Given that porosity is in actuality a continuum from diffuse- to semi-ring- to ring-porous, and further given that all woods must be forced into one of three character states along this continuum, it may well be critical to test explicitly whether deeper-level classifiers are positively or negatively impacted by incorporating real-world (vs. idealized) variability, given the comparative paucity of reference specimens available in wood identification research, broadly. We are far from a world in which wood anatomy datasets are defined by i images of c classes, where i and c are large – that is to say, ImageNet for wood is not likely on the horizon, especially given the quality of some CVWID datasets (Ravindran and Wiedenhoeft 2022). Hence, the ability to train accurate wood anatomical domain classifiers (e.g., the porosity continuum) with modest datasets can be beneficial for constructing highly skilled, cascaded CVWID models for large label spaces.
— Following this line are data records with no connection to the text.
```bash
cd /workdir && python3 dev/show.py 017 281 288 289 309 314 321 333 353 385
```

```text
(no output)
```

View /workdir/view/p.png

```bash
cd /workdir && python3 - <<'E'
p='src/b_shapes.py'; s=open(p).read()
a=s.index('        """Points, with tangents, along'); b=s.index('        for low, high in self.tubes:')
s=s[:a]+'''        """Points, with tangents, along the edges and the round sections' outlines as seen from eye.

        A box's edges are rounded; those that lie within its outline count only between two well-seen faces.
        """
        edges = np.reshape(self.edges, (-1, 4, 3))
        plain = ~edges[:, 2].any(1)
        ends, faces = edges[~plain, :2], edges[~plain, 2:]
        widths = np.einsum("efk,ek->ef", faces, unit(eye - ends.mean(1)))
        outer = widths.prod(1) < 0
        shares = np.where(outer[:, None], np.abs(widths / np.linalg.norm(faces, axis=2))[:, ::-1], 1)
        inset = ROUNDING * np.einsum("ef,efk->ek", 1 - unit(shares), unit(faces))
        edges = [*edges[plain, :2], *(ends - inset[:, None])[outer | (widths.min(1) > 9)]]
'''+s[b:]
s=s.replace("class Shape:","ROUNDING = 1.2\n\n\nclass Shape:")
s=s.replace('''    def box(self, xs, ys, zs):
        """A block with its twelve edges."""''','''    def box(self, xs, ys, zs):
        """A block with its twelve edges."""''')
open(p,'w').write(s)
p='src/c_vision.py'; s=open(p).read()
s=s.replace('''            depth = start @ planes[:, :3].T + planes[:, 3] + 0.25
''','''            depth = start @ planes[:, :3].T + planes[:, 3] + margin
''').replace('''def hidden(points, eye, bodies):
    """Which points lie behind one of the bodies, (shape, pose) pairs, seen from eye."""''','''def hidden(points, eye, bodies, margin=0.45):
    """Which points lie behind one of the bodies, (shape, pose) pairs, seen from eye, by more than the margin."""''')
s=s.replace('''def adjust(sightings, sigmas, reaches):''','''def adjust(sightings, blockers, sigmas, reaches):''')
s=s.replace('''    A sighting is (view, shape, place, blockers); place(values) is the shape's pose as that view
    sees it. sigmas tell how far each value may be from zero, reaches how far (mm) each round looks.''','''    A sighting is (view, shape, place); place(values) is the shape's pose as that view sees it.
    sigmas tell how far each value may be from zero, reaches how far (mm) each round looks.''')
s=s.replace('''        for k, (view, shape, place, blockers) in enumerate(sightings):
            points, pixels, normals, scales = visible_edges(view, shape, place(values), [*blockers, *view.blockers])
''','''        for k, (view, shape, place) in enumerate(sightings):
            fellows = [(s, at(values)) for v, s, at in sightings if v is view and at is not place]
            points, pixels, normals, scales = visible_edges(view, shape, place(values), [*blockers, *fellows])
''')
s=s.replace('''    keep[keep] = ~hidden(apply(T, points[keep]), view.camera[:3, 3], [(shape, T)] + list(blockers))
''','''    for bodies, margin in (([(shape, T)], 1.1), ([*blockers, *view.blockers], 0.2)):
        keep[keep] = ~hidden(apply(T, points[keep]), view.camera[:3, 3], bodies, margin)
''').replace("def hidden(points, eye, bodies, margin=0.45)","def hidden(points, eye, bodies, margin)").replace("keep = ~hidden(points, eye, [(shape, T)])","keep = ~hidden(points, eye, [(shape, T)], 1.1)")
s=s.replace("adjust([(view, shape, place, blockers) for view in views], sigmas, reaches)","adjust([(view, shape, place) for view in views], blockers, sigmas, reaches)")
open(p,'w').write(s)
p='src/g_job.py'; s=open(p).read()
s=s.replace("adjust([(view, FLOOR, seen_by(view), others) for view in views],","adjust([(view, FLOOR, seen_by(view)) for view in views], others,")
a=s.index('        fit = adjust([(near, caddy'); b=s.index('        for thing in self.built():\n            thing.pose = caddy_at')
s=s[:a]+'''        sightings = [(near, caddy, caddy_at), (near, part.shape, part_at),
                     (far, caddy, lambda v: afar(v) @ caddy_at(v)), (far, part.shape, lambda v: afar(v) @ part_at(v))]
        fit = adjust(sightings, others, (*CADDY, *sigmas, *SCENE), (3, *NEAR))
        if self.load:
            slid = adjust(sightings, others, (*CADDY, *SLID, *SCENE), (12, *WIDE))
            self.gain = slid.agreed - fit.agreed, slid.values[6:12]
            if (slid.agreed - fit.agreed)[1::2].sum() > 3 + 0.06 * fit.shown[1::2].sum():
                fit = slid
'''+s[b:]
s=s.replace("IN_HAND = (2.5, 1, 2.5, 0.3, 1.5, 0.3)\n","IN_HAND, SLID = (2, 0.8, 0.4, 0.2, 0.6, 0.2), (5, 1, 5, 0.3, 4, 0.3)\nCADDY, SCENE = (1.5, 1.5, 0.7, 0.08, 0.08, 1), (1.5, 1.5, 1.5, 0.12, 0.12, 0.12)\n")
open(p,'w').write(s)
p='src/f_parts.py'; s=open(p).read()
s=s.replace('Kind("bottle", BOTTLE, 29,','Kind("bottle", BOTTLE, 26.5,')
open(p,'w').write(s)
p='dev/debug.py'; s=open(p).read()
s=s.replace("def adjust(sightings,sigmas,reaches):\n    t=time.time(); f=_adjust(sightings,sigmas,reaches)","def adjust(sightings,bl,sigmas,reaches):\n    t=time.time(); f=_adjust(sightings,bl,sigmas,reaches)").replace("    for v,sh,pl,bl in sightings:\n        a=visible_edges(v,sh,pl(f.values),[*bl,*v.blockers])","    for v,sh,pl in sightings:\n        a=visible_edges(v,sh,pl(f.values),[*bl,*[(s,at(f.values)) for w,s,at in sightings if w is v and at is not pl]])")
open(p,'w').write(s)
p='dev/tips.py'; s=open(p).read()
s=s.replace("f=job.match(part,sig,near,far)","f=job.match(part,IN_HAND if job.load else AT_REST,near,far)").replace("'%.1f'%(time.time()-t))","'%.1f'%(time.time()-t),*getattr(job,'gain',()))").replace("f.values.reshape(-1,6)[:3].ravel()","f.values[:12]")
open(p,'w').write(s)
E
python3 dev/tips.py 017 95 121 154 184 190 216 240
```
This work explored the definition of wood porosity in the context of CVWID, as follows:

The root-level 3-class porosity classification model from Owens et al. (2024) was retrained on a smaller, constrained dataset comprised only of taxa that typically exhibit idealized (“textbook”) manifestations of diffuse-, semi-ring-, and ring-porosity. The retrained model was evaluated on independent specimens from taxa that were included in the constrained training dataset (hereafter, “in-model taxa”) and also on a dataset comprised of images from taxa that were excluded from the training dataset due to the strict definition of porosity (hereafter, “out-of-model taxa”). The bi-level porosity-conditioned model scheme of Owens et al. (2024) was revisited by replacing the root-level model with a model trained on a dataset comprising only idealized manifestations of diffuse- semi-ring-, and ring-porosity.
A porosity classification model with a 2-class label space (diffuse-porous and ring-porous) was trained on a dataset comprising taxa that typically exhibit idealized diffuse- and ring-porosity and evaluated on a dataset that included the out-of-model diffuse-, semi-ring, and ring-porous taxa. This analysis provides insight into how a CVWID model “generalizes” the concept of porosity and suggests future avenues for designing label spaces that incorporate discretized feature classes for CVWID models.

EXPERIMENTAL

Materials

Specimens and images

The datasets for this study were compiled from images of specimens used in Owens et al. (2024).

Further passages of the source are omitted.